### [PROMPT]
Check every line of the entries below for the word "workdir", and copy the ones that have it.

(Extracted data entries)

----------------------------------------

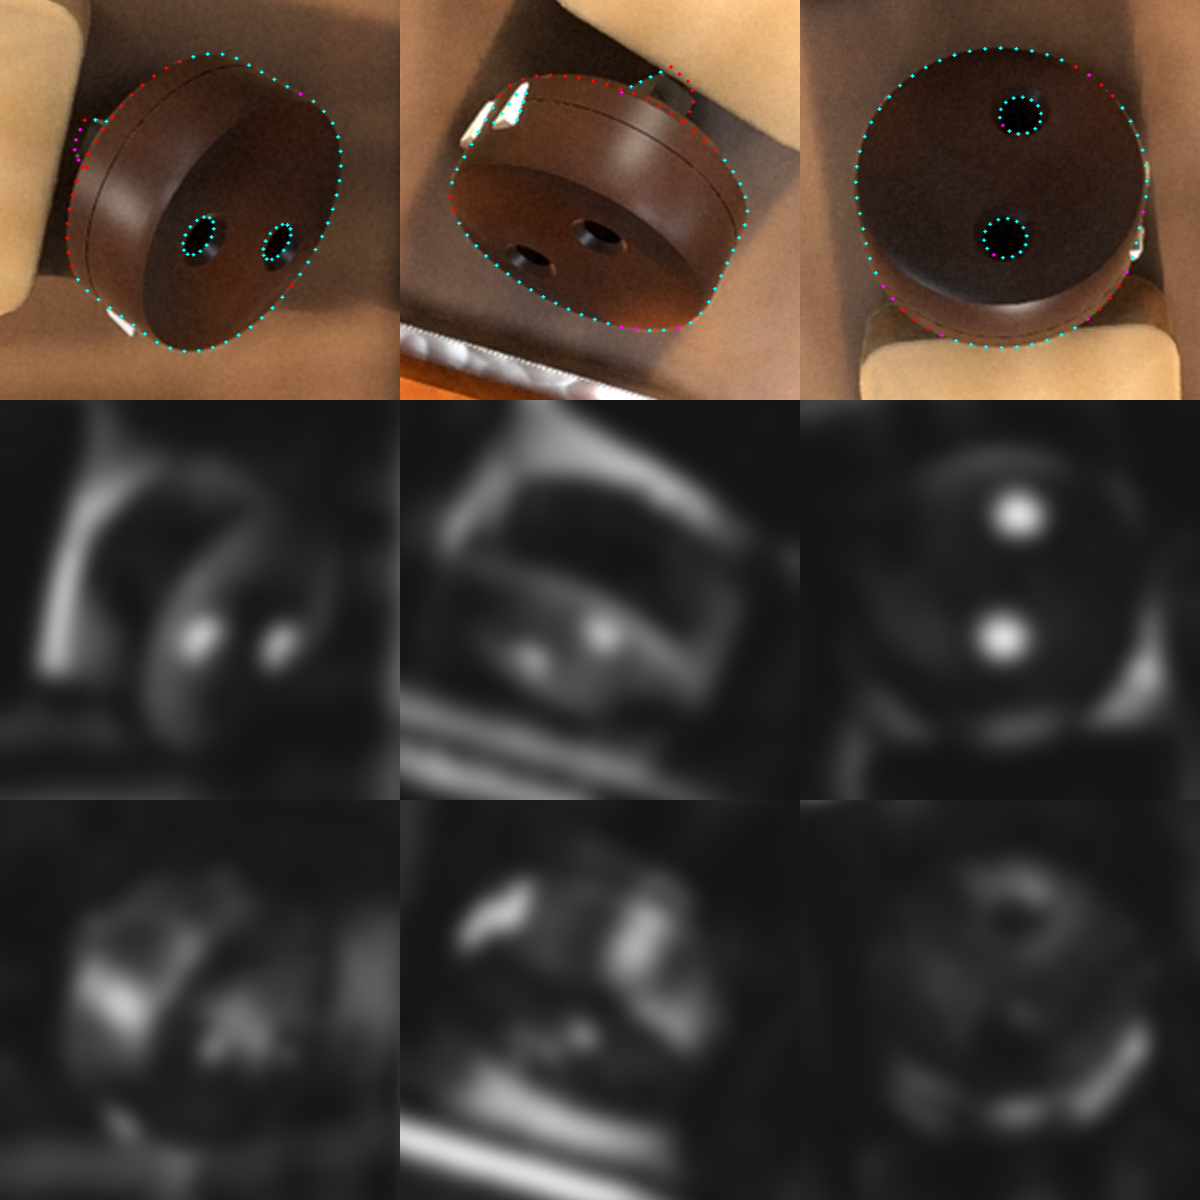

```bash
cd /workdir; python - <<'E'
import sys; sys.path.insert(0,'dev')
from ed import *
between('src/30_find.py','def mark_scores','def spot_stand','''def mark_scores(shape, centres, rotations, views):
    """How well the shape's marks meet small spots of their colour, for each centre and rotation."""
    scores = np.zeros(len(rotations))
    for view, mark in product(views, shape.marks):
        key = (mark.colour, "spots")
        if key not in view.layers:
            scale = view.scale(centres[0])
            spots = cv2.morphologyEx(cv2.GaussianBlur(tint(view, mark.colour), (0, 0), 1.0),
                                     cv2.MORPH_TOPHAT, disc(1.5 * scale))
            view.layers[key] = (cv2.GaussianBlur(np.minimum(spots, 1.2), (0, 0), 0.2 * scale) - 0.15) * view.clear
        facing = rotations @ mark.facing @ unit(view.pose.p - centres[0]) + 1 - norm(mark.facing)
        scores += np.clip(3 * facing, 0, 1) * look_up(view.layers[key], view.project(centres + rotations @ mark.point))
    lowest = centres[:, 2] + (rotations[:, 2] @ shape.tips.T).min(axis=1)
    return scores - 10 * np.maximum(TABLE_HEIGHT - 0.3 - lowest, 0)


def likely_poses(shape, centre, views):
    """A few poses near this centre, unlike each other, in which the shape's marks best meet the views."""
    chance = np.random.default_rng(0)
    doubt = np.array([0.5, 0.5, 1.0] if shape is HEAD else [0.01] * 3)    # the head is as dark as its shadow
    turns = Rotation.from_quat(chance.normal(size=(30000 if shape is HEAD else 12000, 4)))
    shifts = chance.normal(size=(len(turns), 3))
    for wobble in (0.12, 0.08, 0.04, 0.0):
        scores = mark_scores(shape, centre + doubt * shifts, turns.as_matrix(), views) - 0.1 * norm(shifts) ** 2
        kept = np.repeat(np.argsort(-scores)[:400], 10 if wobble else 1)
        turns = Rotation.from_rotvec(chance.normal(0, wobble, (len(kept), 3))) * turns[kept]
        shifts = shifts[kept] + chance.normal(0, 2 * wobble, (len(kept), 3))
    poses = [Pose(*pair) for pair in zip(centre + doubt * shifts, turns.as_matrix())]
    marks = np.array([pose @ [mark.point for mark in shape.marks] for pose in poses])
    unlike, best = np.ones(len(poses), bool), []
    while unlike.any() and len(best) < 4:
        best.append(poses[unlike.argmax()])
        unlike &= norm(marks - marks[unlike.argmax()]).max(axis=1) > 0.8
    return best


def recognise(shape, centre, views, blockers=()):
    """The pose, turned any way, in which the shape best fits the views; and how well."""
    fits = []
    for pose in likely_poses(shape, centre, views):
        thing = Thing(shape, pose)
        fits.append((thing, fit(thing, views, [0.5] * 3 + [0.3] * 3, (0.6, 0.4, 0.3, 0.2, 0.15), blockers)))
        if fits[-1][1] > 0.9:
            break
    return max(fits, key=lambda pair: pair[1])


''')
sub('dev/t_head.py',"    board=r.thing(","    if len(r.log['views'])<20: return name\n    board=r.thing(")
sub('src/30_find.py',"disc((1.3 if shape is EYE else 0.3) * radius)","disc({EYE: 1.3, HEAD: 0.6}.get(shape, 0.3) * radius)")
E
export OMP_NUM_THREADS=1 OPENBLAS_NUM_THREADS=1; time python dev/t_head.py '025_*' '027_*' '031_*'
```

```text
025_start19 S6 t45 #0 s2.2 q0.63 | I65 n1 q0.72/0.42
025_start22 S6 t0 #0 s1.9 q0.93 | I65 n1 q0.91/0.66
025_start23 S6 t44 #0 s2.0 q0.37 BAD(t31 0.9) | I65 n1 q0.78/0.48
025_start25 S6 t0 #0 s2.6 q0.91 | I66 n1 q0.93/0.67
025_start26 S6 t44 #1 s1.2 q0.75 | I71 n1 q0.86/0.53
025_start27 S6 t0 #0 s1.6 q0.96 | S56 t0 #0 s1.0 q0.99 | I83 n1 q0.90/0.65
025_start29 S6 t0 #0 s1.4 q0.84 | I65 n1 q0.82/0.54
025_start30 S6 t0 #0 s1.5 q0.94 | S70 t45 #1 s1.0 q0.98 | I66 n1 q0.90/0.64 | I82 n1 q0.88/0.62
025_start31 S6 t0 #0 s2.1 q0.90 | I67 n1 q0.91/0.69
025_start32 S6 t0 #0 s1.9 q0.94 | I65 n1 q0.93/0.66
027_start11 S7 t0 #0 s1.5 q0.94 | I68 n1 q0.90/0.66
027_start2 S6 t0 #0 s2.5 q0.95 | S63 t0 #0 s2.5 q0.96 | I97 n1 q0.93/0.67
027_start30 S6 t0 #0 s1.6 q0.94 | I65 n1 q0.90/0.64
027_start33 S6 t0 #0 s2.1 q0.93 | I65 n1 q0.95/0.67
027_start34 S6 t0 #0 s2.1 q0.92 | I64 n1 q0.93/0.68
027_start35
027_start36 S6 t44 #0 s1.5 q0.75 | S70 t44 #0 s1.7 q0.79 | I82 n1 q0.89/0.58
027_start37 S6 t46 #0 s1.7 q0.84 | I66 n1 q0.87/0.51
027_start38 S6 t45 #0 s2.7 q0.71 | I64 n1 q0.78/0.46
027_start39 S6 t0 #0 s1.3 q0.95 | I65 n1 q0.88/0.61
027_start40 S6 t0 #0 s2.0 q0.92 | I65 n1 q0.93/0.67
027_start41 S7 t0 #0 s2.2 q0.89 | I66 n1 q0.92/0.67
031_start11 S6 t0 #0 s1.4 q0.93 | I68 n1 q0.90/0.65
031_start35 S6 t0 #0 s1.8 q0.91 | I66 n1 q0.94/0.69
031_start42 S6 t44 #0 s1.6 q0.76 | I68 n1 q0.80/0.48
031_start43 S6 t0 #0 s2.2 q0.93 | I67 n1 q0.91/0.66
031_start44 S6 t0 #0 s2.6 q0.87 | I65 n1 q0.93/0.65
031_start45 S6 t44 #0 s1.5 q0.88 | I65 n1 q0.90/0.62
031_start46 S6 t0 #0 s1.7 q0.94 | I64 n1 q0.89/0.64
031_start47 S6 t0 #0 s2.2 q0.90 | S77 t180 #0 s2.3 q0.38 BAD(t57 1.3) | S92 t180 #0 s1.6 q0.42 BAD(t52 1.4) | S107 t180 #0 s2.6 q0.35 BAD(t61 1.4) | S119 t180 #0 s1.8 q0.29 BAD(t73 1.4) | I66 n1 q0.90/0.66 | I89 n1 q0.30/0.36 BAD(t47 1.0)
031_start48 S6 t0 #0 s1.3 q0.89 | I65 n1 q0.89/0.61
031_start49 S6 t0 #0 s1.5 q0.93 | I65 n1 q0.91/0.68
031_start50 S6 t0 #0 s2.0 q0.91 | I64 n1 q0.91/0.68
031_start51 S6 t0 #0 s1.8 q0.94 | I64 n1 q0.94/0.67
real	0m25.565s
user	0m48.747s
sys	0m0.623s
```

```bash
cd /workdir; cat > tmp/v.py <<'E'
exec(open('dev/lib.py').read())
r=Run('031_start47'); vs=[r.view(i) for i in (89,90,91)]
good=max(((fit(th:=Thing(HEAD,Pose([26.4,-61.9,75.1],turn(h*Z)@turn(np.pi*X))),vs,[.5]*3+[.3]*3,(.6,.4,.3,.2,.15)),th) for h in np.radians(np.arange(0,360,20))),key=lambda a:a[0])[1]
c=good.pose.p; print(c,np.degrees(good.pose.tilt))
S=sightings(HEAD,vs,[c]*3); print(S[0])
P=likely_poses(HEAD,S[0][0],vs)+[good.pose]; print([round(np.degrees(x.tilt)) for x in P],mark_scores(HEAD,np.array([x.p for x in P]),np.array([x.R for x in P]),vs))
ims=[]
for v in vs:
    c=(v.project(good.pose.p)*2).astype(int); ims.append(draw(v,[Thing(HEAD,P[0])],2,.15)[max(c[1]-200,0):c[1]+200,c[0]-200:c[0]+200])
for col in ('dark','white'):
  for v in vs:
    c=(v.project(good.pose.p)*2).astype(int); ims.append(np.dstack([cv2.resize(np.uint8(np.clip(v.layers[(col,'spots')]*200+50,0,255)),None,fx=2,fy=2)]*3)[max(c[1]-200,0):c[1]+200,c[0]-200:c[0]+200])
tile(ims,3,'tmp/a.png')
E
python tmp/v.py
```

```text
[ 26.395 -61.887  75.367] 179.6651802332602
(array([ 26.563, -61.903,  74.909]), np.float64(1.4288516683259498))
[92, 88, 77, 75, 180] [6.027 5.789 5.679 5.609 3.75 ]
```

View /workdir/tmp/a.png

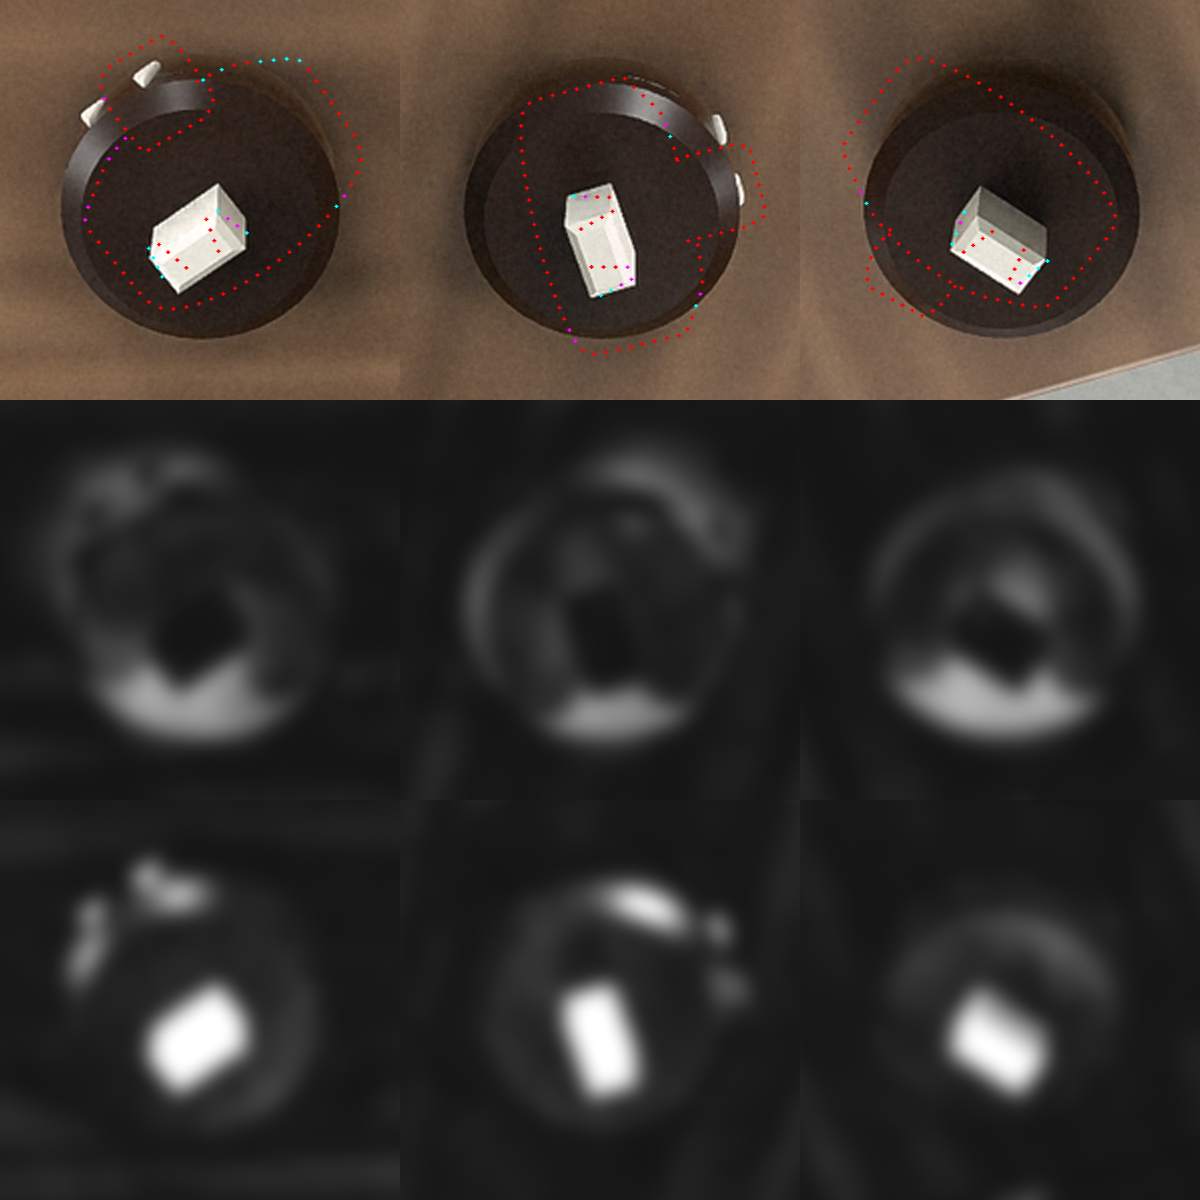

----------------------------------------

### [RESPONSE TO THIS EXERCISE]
cd /workdir; python - <<'E'
cd /workdir; cat > tmp/v.py <<'E'
View /workdir/tmp/a.png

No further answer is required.